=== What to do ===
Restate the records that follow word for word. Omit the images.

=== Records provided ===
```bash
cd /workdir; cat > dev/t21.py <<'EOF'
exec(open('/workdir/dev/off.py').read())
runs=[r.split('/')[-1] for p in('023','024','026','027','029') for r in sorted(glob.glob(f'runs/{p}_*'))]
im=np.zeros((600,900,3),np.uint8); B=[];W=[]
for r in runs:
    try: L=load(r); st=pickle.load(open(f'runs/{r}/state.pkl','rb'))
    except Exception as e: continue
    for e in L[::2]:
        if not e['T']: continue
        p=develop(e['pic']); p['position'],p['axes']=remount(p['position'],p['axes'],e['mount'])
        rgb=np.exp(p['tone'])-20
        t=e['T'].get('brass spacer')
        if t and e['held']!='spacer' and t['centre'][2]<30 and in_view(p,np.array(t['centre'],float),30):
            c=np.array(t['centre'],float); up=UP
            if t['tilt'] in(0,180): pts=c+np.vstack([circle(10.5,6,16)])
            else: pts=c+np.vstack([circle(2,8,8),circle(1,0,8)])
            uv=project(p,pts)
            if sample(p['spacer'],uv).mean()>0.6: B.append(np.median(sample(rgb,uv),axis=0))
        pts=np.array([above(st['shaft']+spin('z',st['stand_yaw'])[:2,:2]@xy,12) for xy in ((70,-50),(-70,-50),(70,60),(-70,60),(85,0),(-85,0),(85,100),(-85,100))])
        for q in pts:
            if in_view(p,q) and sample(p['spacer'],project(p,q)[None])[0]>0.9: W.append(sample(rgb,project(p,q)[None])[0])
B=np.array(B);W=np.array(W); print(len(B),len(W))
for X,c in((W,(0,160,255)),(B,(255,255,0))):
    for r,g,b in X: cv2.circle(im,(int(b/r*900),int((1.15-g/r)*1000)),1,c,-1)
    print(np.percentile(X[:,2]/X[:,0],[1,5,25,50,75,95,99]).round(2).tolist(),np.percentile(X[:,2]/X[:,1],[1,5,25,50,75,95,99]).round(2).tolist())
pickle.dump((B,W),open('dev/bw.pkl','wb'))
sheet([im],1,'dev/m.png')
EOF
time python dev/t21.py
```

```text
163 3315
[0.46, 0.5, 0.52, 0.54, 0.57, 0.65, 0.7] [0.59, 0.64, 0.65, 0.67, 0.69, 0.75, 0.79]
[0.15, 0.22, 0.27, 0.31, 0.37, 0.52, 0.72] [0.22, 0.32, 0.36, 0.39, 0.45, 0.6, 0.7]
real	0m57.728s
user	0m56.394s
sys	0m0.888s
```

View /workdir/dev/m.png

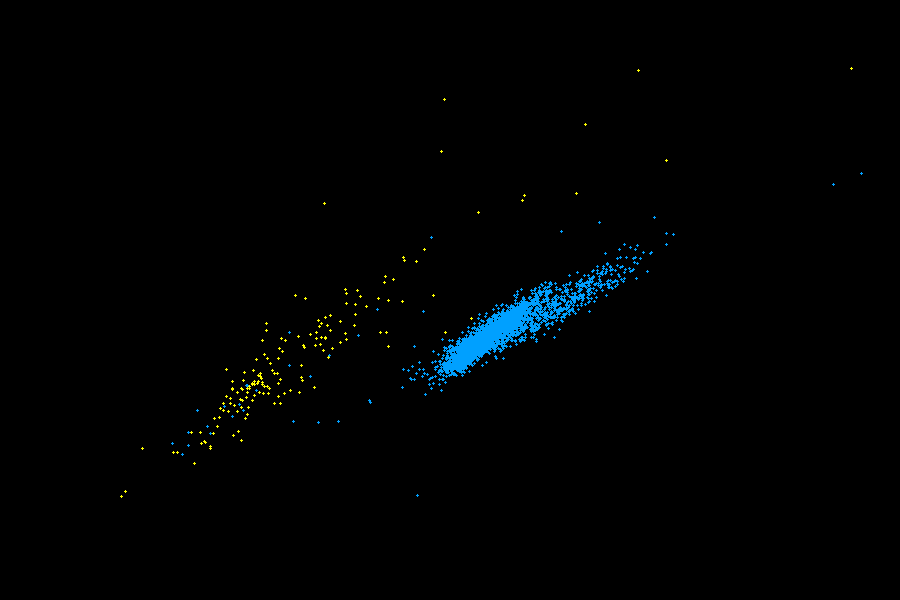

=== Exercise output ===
```bash
cd /workdir; cat > dev/t21.py <<'EOF'
exec(open('/workdir/dev/off.py').read())
runs=[r.split('/')[-1] for p in('023','024','026','027','029') for r in sorted(glob.glob(f'runs/{p}_*'))]
im=np.zeros((600,900,3),np.uint8); B=[];W=[]
for r in runs:
    try: L=load(r); st=pickle.load(open(f'runs/{r}/state.pkl','rb'))
    except Exception as e: continue
    for e in L[::2]:
        if not e['T']: continue
        p=develop(e['pic']); p['position'],p['axes']=remount(p['position'],p['axes'],e['mount'])
        rgb=np.exp(p['tone'])-20
        t=e['T'].get('brass spacer')
        if t and e['held']!='spacer' and t['centre'][2]<30 and in_view(p,np.array(t['centre'],float),30):
            c=np.array(t['centre'],float); up=UP
            if t['tilt'] in(0,180): pts=c+np.vstack([circle(10.5,6,16)])
            else: pts=c+np.vstack([circle(2,8,8),circle(1,0,8)])
            uv=project(p,pts)
            if sample(p['spacer'],uv).mean()>0.6: B.append(np.median(sample(rgb,uv),axis=0))
        pts=np.array([above(st['shaft']+spin('z',st['stand_yaw'])[:2,:2]@xy,12) for xy in ((70,-50),(-70,-50),(70,60),(-70,60),(85,0),(-85,0),(85,100),(-85,100))])
        for q in pts:
            if in_view(p,q) and sample(p['spacer'],project(p,q)[None])[0]>0.9: W.append(sample(rgb,project(p,q)[None])[0])
B=np.array(B);W=np.array(W); print(len(B),len(W))
for X,c in((W,(0,160,255)),(B,(255,255,0))):
    for r,g,b in X: cv2.circle(im,(int(b/r*900),int((1.15-g/r)*1000)),1,c,-1)
    print(np.percentile(X[:,2]/X[:,0],[1,5,25,50,75,95,99]).round(2).tolist(),np.percentile(X[:,2]/X[:,1],[1,5,25,50,75,95,99]).round(2).tolist())
pickle.dump((B,W),open('dev/bw.pkl','wb'))
sheet([im],1,'dev/m.png')
EOF
time python dev/t21.py
```

```text
163 3315
[0.46, 0.5, 0.52, 0.54, 0.57, 0.65, 0.7] [0.59, 0.64, 0.65, 0.67, 0.69, 0.75, 0.79]
[0.15, 0.22, 0.27, 0.31, 0.37, 0.52, 0.72] [0.22, 0.32, 0.36, 0.39, 0.45, 0.6, 0.7]
real	0m57.728s
user	0m56.394s
sys	0m0.888s
```

View /workdir/dev/m.png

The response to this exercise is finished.